A work in charge of researchers from the University of Granada (UGR) comes to dismantle the idea that confinement, as a consequence of the state of alarm that came into effect on March 14, supposed adherence to unhealthy dietary patterns by the Spanish population. Nothing is further from reality. In fact the opposite happened.

And it is that the results of the study, called ‘COVIDiet project’ and carried out by experts belonging to the Food, Nutrition and Health research group of the Department of Nutrition and Food Science of the UGR, indicate that, against all odds, the situation caused by COVID -19 has made Spaniards eat in a healthier way, and put the Mediterranean diet at the epicenter of their diet again.

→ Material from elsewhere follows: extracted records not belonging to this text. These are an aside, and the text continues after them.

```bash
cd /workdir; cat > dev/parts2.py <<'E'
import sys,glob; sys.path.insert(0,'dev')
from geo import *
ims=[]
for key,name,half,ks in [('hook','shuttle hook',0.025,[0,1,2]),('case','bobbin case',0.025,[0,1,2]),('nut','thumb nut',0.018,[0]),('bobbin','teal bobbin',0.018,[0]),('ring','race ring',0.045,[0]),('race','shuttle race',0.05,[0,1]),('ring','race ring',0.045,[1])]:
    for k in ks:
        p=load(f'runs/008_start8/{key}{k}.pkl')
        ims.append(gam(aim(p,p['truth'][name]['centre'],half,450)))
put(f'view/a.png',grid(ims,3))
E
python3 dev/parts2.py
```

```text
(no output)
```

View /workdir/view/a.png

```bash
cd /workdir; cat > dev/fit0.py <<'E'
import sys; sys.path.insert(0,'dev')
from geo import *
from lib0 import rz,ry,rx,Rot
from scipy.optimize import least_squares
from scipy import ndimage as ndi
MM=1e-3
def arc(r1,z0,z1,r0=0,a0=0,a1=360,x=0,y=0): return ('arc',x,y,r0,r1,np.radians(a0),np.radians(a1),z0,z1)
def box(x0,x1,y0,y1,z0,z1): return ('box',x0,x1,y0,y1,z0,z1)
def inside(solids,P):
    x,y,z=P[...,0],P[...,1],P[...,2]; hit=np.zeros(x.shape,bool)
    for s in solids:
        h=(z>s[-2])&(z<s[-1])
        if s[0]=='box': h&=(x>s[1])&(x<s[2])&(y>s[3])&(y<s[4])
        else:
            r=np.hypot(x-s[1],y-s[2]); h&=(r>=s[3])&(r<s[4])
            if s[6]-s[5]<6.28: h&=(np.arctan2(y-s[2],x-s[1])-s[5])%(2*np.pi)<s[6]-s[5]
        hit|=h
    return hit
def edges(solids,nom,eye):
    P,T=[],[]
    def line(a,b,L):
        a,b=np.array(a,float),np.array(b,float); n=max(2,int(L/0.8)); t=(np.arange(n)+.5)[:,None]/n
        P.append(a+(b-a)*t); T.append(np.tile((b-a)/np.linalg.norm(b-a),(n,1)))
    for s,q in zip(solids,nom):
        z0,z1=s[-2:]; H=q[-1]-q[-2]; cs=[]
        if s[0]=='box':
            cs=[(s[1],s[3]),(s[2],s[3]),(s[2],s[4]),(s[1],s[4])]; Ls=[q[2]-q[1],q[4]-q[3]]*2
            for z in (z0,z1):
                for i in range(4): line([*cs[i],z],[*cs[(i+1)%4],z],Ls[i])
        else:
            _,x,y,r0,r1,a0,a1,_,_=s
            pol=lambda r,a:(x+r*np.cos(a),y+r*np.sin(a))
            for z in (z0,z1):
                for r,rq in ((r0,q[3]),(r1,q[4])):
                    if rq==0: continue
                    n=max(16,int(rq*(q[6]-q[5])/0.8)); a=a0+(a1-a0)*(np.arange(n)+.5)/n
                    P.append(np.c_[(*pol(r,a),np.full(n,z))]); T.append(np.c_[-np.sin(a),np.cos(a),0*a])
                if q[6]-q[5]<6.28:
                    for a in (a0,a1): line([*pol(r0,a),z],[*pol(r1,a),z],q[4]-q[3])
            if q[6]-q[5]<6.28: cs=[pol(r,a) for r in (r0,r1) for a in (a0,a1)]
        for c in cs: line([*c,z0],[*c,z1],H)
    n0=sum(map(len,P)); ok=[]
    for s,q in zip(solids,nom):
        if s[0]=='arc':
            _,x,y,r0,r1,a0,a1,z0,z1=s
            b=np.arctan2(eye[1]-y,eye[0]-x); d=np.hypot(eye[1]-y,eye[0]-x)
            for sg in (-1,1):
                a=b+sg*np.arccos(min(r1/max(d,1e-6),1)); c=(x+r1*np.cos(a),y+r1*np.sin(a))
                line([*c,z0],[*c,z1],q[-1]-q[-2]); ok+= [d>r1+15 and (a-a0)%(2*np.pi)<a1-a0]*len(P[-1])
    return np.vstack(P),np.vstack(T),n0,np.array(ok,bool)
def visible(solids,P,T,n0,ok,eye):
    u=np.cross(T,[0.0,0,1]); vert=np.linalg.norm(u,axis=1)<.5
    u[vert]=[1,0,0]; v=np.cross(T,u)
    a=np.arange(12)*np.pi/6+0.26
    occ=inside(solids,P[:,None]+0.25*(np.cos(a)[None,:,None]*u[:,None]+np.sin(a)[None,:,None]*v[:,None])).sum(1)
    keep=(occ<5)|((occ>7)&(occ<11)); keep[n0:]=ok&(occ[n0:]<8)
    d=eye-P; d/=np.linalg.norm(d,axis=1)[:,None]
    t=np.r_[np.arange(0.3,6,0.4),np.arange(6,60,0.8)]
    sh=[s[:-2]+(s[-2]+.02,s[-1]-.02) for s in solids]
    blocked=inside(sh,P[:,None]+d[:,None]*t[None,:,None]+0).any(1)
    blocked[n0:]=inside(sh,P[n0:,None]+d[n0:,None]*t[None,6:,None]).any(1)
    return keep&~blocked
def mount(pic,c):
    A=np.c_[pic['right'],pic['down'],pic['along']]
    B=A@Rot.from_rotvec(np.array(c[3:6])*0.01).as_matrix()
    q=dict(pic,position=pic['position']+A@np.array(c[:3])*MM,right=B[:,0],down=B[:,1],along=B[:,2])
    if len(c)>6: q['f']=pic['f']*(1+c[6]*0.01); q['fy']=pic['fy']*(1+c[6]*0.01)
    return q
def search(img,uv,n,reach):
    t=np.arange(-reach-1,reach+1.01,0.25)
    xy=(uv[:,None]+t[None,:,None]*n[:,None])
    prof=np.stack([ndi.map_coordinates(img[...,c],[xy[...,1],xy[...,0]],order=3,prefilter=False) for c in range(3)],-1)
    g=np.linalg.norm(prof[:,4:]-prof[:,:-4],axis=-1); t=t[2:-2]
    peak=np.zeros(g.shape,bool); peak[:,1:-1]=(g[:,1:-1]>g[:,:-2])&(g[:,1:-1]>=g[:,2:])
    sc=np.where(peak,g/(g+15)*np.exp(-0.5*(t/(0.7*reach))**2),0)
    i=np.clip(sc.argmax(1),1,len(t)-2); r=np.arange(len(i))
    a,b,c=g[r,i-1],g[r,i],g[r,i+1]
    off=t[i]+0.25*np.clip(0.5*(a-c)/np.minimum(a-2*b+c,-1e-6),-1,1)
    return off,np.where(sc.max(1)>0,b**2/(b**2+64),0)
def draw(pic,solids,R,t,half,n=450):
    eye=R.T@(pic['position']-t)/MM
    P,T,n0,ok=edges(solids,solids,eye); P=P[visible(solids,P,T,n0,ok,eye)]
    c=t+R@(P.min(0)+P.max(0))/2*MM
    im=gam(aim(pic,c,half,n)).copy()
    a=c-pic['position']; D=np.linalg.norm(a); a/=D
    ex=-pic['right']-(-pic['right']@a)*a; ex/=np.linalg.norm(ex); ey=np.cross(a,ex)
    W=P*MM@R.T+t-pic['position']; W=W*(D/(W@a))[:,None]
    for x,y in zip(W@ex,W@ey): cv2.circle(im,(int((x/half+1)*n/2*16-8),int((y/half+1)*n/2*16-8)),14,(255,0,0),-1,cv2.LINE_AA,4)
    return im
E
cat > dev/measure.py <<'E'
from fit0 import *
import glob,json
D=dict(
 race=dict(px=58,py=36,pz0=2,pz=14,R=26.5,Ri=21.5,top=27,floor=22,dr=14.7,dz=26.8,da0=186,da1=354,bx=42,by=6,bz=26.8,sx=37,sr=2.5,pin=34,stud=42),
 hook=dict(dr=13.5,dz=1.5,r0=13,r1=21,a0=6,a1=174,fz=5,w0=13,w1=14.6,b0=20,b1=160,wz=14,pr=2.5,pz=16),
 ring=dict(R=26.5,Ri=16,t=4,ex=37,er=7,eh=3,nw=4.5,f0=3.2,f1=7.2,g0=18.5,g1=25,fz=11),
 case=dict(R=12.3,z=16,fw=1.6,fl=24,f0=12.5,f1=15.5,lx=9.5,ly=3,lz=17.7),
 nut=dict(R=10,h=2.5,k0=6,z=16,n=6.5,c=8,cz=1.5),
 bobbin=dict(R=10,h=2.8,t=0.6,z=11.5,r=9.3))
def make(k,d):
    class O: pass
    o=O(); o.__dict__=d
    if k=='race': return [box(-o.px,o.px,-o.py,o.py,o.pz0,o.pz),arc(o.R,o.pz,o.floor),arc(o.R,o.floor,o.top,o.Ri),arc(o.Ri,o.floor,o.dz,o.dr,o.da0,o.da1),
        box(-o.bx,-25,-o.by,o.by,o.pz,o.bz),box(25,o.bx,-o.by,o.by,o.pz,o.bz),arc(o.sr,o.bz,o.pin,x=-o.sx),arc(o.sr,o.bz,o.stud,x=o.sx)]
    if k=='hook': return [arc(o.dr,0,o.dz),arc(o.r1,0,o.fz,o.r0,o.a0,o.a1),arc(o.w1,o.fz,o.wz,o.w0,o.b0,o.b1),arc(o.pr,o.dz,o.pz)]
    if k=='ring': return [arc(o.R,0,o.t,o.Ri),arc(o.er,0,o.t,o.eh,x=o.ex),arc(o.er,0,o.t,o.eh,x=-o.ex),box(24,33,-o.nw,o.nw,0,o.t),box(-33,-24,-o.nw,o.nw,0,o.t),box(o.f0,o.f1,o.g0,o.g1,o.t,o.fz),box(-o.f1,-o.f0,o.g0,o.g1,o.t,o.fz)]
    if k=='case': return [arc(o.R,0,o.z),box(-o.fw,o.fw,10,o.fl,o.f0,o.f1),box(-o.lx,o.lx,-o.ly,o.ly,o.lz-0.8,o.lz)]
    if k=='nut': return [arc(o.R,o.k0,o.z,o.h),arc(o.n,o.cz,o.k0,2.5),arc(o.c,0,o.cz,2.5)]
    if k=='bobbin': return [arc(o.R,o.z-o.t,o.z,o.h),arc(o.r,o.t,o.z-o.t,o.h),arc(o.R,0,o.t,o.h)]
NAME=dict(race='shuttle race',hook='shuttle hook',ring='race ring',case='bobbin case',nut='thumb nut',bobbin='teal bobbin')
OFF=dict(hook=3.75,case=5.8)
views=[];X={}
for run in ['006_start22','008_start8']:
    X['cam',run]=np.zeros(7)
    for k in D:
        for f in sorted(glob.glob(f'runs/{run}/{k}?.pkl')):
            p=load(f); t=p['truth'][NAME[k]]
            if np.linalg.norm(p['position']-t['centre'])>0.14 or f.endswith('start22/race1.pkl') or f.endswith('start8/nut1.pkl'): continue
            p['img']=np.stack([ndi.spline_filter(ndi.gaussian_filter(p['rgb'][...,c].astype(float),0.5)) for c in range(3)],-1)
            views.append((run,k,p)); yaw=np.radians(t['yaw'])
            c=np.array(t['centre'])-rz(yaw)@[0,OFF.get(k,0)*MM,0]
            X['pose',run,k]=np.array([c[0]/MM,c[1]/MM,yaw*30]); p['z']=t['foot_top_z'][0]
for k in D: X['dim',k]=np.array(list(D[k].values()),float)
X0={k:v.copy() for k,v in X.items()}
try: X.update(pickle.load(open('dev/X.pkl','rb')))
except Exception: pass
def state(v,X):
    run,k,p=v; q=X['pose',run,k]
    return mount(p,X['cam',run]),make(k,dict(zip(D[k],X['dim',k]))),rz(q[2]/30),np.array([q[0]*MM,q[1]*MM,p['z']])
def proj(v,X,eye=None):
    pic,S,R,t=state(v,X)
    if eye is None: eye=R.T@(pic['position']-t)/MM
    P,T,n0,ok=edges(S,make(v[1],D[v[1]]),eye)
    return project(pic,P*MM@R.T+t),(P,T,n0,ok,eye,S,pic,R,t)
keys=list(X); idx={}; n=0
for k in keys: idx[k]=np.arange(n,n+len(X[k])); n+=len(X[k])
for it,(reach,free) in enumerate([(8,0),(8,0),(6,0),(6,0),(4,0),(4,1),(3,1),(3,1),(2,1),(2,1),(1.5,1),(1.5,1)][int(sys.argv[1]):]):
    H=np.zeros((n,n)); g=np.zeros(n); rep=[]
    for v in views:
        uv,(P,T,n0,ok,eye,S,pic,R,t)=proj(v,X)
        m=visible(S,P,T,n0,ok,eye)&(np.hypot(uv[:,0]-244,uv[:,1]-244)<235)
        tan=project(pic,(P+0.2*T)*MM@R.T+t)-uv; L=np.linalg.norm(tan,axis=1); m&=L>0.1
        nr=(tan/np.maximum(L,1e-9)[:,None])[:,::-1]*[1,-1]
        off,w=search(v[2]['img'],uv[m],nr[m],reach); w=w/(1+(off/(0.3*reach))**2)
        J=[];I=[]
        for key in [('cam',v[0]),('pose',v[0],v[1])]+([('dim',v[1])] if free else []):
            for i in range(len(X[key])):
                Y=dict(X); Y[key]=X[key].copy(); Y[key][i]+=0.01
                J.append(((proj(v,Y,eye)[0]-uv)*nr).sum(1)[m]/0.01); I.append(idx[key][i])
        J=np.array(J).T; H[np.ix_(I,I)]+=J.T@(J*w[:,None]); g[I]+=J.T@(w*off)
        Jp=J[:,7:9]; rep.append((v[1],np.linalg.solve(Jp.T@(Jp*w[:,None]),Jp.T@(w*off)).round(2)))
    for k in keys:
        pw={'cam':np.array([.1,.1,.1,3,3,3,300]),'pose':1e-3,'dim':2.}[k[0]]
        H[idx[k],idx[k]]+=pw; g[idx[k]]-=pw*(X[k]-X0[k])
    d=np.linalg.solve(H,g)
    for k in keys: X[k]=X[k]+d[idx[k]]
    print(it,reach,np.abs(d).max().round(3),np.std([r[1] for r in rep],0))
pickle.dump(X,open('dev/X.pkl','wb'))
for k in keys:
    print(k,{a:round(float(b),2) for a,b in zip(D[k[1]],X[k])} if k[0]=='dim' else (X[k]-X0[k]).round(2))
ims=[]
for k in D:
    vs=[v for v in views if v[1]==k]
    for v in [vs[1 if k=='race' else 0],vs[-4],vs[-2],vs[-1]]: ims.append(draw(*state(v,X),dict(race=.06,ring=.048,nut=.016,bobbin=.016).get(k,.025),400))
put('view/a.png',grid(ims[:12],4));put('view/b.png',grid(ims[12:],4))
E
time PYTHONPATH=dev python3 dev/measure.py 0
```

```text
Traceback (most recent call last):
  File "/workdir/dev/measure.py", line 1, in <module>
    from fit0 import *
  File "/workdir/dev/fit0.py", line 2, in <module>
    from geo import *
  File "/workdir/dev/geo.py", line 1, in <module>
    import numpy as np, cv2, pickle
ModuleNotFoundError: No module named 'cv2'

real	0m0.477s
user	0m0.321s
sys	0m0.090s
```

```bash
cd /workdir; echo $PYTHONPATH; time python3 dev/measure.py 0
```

The research methodology, published in the journal ‘Nutrients’, was relatively straightforward as the researchers launched an online survey on March 20 (one week after the State of Alarm statement) for the Spanish adult population, which included questions related to the adherence to the Mediterranean Diet and changes in eating behavior referring to the consumption of processed products, fried, snacks, alcohol or type of cooking, in addition to changes in physical activity and body weight, among other.

Results of the test

In the survey A total of 7,514 people participated from all over the national territory, of which the majority (70%) were women, people over 35 and with higher education:

The study results show how adherence to the Mediterranean diet increased overall during confinement. The Mediterranean diet is considered a healthy diet pattern in which the presence of olive oil, fruits, vegetables, nuts, red wine and fish stands out. Surprisingly, this change was greater in the younger participants (18 to 35 years old). This improvement was associated with a lower consumption of confectionery, red meats and sweetened or carbonated drinks and a higher consumption of vegetables, fruits and olive oil during confinement compared to their usual intake. Just over half of the participants (57.3%) stated that they had decreased their alcohol intake, but also their physical activity (59.6%). During the early stages of confinement, most participants stated that they did not experience changes in the frequency of cooking or in the consumption of snacks and fast food. 63.7% of the participants declared that they were not eating more during confinement. Only 28% of the participants experienced some difficulty in finding some foods, with meat (23.83%), vegetables (13.8%) and fish (12.1%) being the majority.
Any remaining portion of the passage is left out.